Not a sound save the sharp catching of breath over all the acre of tables. Then the stage manager nodded to the orchestra leader, and in a fury the brass mouths began to bray. Men climbed on table tops, women stood on chairs, and all—all sang in tremendous chorus:

"Deutschland, Deutschland üeber alles!"

CHAPTER III
BILLY CAPPER AT PLAY

The night of July twenty-sixth. The scene is the table-cluttered sidewalk before the Café Pytheas, where the Cours St. Louis flings its night tide of idlers into the broader stream of the Cannebière, Marseilles' Broadway—the white street of the great Provençal port. Here at the crossing of these two streets summer nights are incidents to stick in the traveler's mind long after he sees the gray walls of the Château d'If fade below the steamer's rail. The flower girls in their little pulpits pressing dewy violets and fragrant clusters of rosebuds upon the strollers with persuasive eloquence; the mystical eyes of hooded Moors who see everything as they pass, yet seem to see so little; jostling Greeks, Levantines, burnoosed Jews from Algiers and red-trousered Senegalese—all the color from the hot lands of the Mediterranean is there.

But on the night of July twenty-sixth the old spirit of indolence, of pleasure seeking, flirtation, intriguing, which was wont to make this heart of arc-light life in Marseilles pulse languorously, was gone. Instead, an electric tenseness was abroad, pervading, infectious. About each sidewalk table heads were clustered close in conference, and eloquent hands aided explosive argument. Around the news kiosk at the Café Pytheas corner a constant stream eddied. Men snatched papers from the pile, spread them before their faces, and blundered into their fellow pedestrians as they walked, buried in the inky columns. Now and again half-naked urchins came charging down the Cannebière, waving shinplaster extras above their heads—"L'Allemagne s'arme! La guerre vient!" Up from the Quai marched a dozen sailors from a torpedo boat, arms linked so that they almost spanned the Cannebière. Their red-tasseled caps were pushed back at cocky angles on their black heads, and as they marched they shouted in time: "A Berlin! Hou—hou!"

The black shadow of war—the first hallucinations of the great madness—gripped Marseilles.

For Captain Woodhouse, just in from Berlin that evening, all this swirling excitement had but an incidental interest. He sat alone by one of the little iron tables before the Café Pytheas, sipping his boc, and from time to time his eyes carelessly followed the eddying of the swarm about the news kiosk. Always his attention would come back, however, to center on the thin shoulders of a man sitting fifteen or twenty feet away with a wine cooler by his side. He could not see the face of the wine drinker; he did not want to. All he cared to do was to keep those thin shoulders always in sight. Each time the solicitous waiter renewed the bottle in the wine cooler Captain Woodhouse nodded grimly, as a doctor might when he recognized the symptoms of advancing fever in a patient.

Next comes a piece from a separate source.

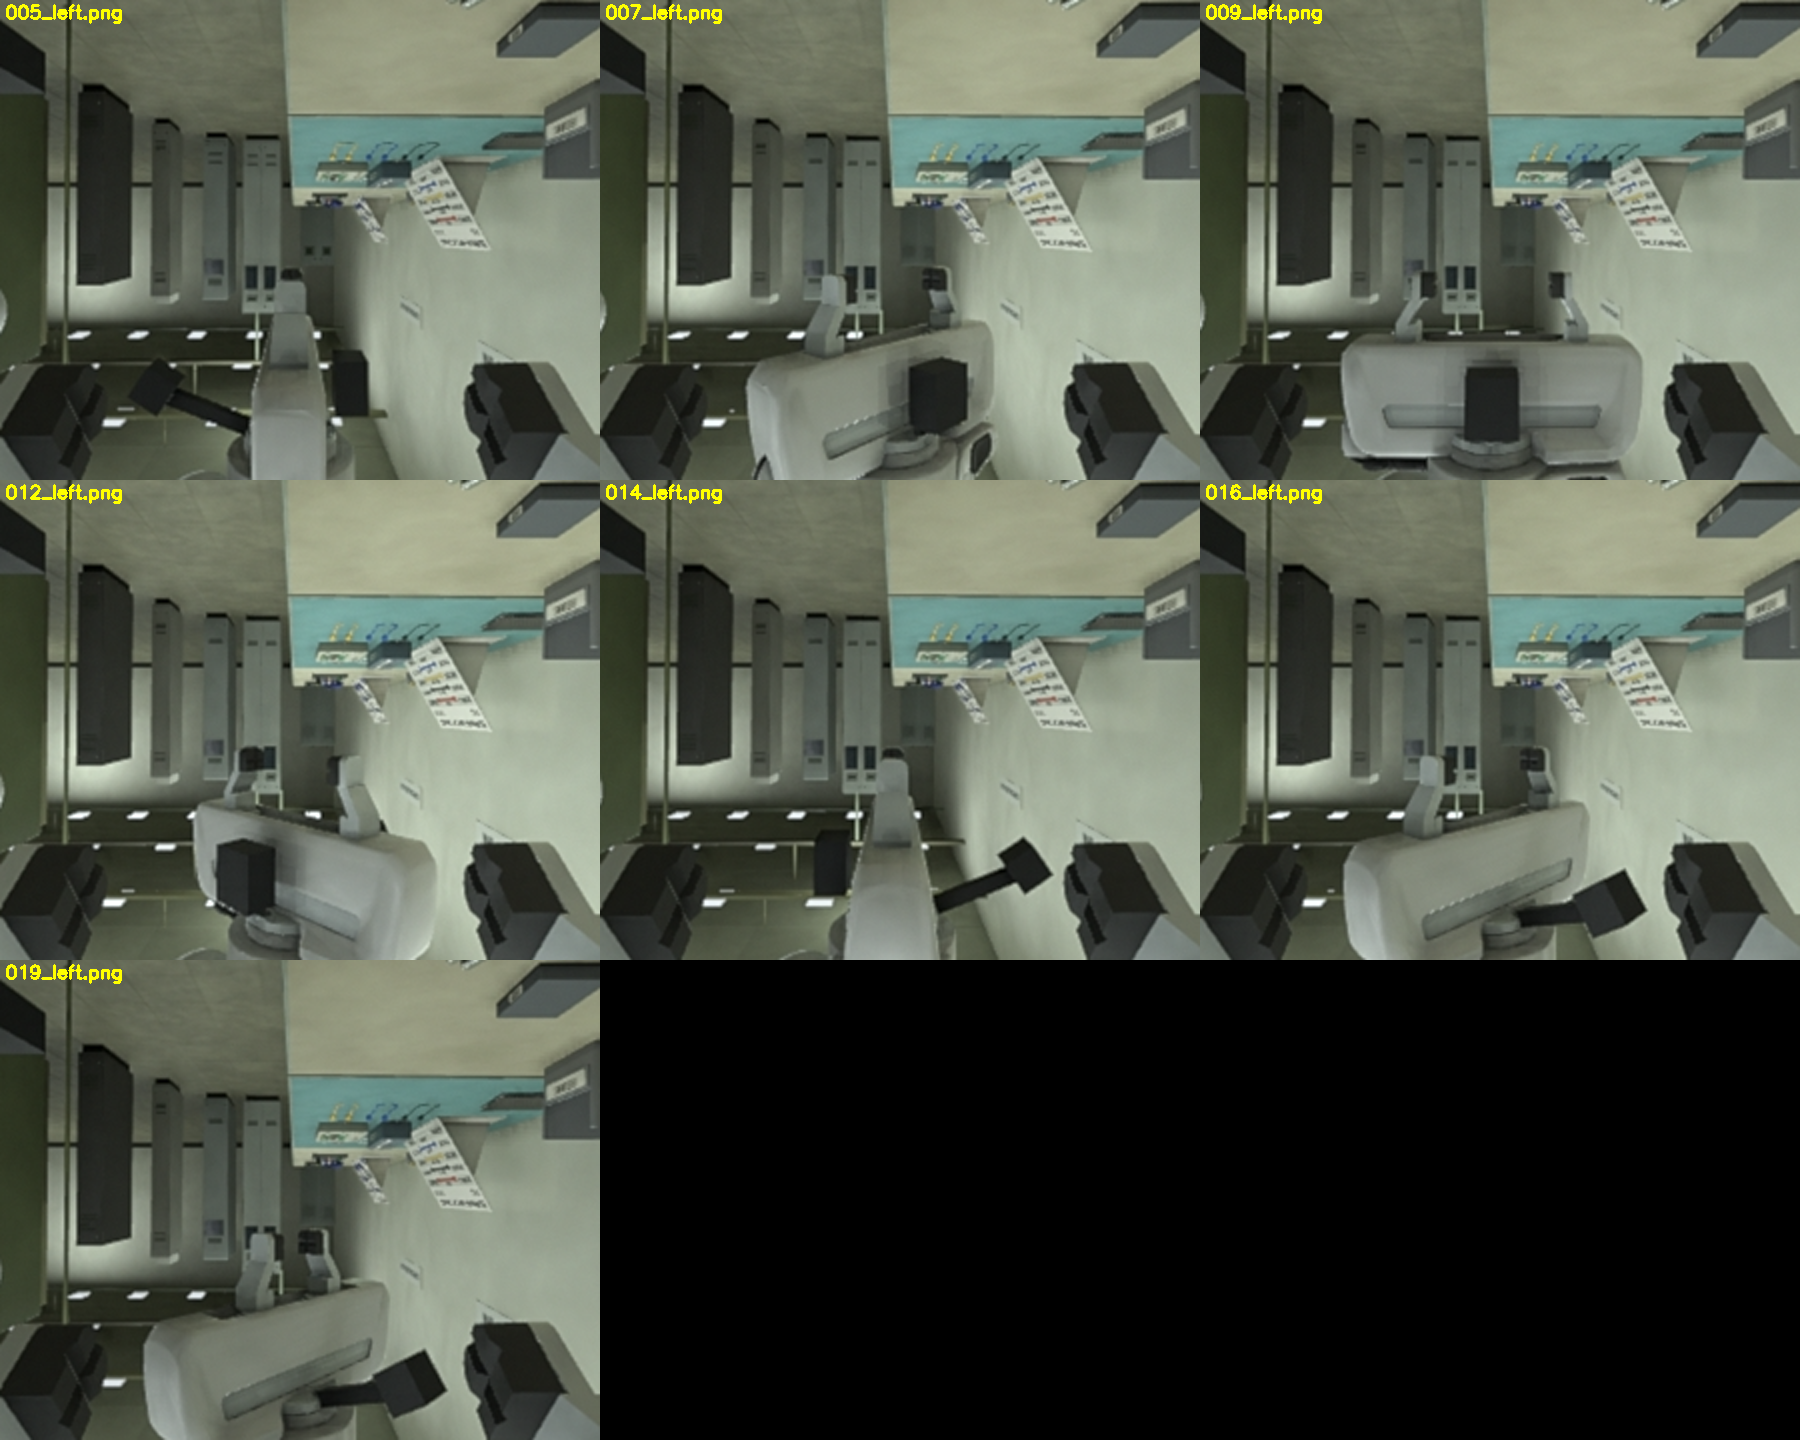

So for two days, from Berlin across to Paris, and now on this third day here in the Mediterranean port, Woodhouse had kept ever in sight those thin shoulders and that trembling hand beyond the constantly crooking elbow. Not a pleasant task; he had come to loathe and abominate the very wrinkles in the back of that shiny coat. But a very necessary duty it was for Captain Woodhouse to shadow Mr. Billy Capper until—the right moment should arrive. They had come down on the same express together from Paris. Woodhouse had observed Capper when he checked his baggage, a single shoddy hand-bag, for La Vendée, the French line ship sailing with the dawn next morning for Alexandria and Port Said via Malta. Capper had squared his account at the Hotel Allées de Meilhan, for the most part a bill for absinth frappés, after dinner that night, and was now enjoying the night life of Marseilles in anticipation, evidently, of carrying direct to the steamer with him as his farewell from France all of the bottled laughter of her peasant girls he could accommodate.

The harsh memories of how he had been forced to drink the bitter lees of poverty during the lean months rode Billy Capper hard, and this night he wanted to fill all the starved chambers of his soul with the robust music of the grape. So he drank with a purpose and purposefully. That he drank alone was a matter of choice with Capper; he could have had a pair of dark eyes to glint over a goblet into his had he wished—indeed, opportunities almost amounted to embarrassment. But to all advances from the fair, Billy Capper returned merely an impolite leer. He knew from beforetime that he was his one best companion when the wine began to warm him. So he squared himself to his pleasure with an abandoned rakishness expressed in the set of his thin shoulders and the forward droop of his head.